As I have observed in the past, no one does this sort of thing better than the Nineties poets.  Of course, they are regarded as quaint and old-fashioned caricatures by moderns, who can only evaluate the past in terms of their own debilitating and distancing irony.  They cannot conceive of the possibility that the poets of the Nineties wrote poetry as if their lives depended on it.

Richard Eurich, "In Falmouth Harbour" (1935)

I sometimes imagine myself in my final years.  I see myself living in a small seaside town.  Any town, any sea, any country will do.  Each day I walk slowly along a promenade beside the sea.  The tides go in and out.  Along the promenade, at intervals, are deciduous trees.  Any type will do.  Each year, until the end, I watch the leaves come and go and the tides go in and out.  All possibilities will have been exhausted.  Yet the possibilities will still be endless.

         September in Great Yarmouth

The woodwind whistles down the shore
Piping the stragglers home; the gulls
Snaffle and bolt their final mouthfuls.
Only the youngsters call for more.

Chimneys breathe and beaches empty,
Everyone queues for the inland cold --
Middle-aged parents growing old
And teenage kids becoming twenty.

Now the first few spots of rain
Spatter the sports page in the gutter.
Council workmen stab the litter.
You have sown and reaped; now sow again.

The band packs in, the banners drop,
The ice-cream stiffens in its cone.
The boatman lifts his megaphone:
'Come in, fifteen, your time is up.'

Derek Mahon, Poems 1962-1978 (Oxford University Press 1979).
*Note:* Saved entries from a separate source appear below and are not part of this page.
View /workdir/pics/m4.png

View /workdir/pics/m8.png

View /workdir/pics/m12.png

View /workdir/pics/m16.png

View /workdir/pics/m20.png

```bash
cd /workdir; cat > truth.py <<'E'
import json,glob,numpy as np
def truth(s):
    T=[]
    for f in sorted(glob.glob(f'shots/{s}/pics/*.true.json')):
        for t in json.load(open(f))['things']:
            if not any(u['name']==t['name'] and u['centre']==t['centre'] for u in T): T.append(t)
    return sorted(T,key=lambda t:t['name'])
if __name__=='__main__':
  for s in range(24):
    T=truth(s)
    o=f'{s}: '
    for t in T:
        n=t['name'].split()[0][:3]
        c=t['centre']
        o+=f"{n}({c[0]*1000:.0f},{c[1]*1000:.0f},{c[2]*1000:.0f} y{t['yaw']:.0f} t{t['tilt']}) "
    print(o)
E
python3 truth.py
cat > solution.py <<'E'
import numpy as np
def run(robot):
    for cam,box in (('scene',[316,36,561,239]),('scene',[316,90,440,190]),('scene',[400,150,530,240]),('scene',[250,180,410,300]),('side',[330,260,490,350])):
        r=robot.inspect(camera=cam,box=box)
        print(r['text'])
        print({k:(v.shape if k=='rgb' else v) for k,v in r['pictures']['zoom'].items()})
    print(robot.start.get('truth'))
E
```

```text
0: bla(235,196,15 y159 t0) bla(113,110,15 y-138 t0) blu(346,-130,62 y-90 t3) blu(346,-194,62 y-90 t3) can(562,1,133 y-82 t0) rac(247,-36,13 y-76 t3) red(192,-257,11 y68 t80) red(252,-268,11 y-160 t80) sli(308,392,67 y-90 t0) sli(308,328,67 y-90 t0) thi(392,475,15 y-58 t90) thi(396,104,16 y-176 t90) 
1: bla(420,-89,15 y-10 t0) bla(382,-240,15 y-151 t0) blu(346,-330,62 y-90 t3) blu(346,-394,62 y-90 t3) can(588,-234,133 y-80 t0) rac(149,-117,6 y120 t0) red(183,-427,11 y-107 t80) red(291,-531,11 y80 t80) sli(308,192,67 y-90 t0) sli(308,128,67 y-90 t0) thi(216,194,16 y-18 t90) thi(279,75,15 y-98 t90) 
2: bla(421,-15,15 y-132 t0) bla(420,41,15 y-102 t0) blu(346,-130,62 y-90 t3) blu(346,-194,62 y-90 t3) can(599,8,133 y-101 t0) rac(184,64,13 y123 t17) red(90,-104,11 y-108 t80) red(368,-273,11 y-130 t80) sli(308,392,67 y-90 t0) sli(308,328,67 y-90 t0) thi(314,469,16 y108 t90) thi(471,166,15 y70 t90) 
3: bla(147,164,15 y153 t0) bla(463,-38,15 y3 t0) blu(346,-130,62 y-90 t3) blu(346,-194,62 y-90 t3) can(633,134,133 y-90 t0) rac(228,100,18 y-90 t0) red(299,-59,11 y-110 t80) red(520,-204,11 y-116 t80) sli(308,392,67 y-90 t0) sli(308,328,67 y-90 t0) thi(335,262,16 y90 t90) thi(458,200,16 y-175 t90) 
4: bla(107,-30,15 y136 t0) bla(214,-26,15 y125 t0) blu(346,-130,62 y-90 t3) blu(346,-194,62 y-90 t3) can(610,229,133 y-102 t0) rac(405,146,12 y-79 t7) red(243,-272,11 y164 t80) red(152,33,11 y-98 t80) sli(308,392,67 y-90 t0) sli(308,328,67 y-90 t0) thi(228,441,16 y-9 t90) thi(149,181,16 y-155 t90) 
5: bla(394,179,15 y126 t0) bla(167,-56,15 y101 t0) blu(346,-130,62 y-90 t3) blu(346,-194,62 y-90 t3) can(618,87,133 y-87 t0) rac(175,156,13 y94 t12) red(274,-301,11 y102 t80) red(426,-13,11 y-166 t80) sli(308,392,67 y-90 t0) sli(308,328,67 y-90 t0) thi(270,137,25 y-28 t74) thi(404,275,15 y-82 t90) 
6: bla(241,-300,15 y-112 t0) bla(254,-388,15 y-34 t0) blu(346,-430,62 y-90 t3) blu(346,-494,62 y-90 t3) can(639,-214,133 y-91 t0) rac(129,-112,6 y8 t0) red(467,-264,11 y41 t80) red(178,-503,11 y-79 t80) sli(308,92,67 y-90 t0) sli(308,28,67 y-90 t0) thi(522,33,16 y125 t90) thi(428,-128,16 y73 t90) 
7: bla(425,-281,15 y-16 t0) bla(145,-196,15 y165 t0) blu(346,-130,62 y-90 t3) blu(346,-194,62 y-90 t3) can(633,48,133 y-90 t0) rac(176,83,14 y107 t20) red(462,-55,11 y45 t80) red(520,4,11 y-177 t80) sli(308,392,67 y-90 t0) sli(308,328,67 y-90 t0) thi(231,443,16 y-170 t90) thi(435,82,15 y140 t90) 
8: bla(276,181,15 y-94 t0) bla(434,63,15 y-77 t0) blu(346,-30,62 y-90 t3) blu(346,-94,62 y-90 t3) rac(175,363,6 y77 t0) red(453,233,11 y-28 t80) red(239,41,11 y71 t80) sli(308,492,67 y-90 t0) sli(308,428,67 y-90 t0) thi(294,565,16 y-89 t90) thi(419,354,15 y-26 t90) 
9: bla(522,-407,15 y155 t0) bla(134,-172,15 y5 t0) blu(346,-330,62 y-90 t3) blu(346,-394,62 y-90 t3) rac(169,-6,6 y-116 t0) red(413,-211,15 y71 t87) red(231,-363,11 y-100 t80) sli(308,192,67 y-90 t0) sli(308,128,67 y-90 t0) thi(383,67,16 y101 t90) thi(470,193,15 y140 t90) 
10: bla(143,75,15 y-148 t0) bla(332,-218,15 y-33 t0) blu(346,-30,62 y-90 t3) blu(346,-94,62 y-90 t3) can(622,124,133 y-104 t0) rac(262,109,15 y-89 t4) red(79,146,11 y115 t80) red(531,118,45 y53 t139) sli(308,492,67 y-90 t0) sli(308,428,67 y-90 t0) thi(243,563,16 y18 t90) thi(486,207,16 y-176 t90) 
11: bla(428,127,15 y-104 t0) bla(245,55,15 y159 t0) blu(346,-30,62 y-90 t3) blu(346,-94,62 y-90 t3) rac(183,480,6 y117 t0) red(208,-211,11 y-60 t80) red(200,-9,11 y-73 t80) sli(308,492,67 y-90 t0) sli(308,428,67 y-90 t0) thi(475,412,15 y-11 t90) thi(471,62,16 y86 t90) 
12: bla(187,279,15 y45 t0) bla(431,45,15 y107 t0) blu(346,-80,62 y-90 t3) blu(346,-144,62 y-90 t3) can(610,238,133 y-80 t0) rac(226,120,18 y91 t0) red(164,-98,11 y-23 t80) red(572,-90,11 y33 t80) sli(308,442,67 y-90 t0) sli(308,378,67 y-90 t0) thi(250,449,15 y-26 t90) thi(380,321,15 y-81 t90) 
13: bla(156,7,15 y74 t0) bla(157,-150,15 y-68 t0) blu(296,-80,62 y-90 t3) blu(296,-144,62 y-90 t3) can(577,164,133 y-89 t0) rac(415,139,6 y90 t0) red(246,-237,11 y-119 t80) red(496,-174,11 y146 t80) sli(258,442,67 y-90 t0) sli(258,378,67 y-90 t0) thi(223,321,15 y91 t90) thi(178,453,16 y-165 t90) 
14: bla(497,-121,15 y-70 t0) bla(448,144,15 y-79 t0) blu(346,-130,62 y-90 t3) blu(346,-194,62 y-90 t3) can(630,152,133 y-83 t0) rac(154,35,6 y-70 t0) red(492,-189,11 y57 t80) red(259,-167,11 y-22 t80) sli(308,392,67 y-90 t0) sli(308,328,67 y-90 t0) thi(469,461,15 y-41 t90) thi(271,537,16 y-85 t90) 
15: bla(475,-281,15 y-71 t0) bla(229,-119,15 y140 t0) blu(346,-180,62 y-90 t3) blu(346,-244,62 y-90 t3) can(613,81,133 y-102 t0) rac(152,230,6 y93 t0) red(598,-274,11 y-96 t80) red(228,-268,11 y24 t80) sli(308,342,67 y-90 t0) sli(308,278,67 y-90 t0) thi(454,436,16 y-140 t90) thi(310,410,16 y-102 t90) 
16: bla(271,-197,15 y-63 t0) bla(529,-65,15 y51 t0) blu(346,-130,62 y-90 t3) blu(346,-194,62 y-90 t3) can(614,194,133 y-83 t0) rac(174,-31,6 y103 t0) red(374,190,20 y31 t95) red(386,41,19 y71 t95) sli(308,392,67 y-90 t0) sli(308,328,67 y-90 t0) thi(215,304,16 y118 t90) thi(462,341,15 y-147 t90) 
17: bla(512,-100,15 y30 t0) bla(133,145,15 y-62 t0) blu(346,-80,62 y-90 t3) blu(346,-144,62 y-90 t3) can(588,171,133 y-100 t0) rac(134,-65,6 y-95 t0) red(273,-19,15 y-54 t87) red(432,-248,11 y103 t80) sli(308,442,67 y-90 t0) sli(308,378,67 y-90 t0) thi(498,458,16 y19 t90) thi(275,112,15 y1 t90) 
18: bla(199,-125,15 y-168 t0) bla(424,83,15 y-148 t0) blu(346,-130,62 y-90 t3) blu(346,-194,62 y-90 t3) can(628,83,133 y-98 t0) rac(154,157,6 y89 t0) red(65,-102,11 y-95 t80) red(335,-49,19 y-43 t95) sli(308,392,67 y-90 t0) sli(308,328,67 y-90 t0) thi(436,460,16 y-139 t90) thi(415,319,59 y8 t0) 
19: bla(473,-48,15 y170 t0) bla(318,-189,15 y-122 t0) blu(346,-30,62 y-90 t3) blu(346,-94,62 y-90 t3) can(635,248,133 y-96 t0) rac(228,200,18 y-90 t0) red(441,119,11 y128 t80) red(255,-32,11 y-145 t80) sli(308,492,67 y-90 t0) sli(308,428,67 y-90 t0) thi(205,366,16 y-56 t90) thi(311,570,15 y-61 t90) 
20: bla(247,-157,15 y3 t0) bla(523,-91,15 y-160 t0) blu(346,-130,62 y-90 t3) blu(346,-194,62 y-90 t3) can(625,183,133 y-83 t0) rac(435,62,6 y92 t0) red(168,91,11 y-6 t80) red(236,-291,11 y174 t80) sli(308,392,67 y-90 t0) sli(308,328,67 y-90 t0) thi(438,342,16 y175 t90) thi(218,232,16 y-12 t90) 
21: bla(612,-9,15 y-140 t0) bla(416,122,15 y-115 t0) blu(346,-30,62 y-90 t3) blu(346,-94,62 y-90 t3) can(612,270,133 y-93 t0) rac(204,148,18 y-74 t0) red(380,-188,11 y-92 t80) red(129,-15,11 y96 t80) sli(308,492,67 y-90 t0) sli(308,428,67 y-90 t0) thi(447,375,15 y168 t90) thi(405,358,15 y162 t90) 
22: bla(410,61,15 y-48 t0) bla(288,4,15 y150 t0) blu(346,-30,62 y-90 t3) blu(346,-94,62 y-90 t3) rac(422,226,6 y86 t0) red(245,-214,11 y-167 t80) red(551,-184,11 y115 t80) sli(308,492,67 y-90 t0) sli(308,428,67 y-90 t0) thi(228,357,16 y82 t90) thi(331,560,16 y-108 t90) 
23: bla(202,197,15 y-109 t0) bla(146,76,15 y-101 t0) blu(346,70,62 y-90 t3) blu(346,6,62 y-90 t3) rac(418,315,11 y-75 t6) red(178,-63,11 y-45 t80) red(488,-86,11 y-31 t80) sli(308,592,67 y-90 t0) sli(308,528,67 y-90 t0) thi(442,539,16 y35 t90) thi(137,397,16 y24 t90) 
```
Richard Eurich, "Whitby in Wartime"

My daily walk takes me past a large meadow that slopes gently down for a quarter-mile or so to a bluff beside Puget Sound.  The meadow is covered with tall grasses, with a wild rose bush here and there.  At this time of year a single patch of purple-pink and purple-white sweet peas -- a rough circle about 30 or 40 feet in diameter -- is abloom in the center of the meadow, about halfway to the edge of the bluff.  Beyond the meadow the water stretches away to green-blue islands and to the Olympic Mountains.

The world is indeed Paradise.  Which we tend to forget.  I know I do.

                         Requies

O is it death or life
That sounds like something strangely known
In this subsiding out of strife,
This slow sea-monotone?

A sound, scarce heard through sleep,
Murmurous as the August bees
That fill the forest hollows deep
About the roots of trees.

O is it life or death,
O is it hope or memory,
That quiets all things with this breath
Of the eternal sea?

Arthur Symons, Silhouettes (Elkin Matthews and John Lane 1892). Symons wrote the poem in Dieppe on June 20, 1890.  It is part of a six-poem sequence titled "At Dieppe."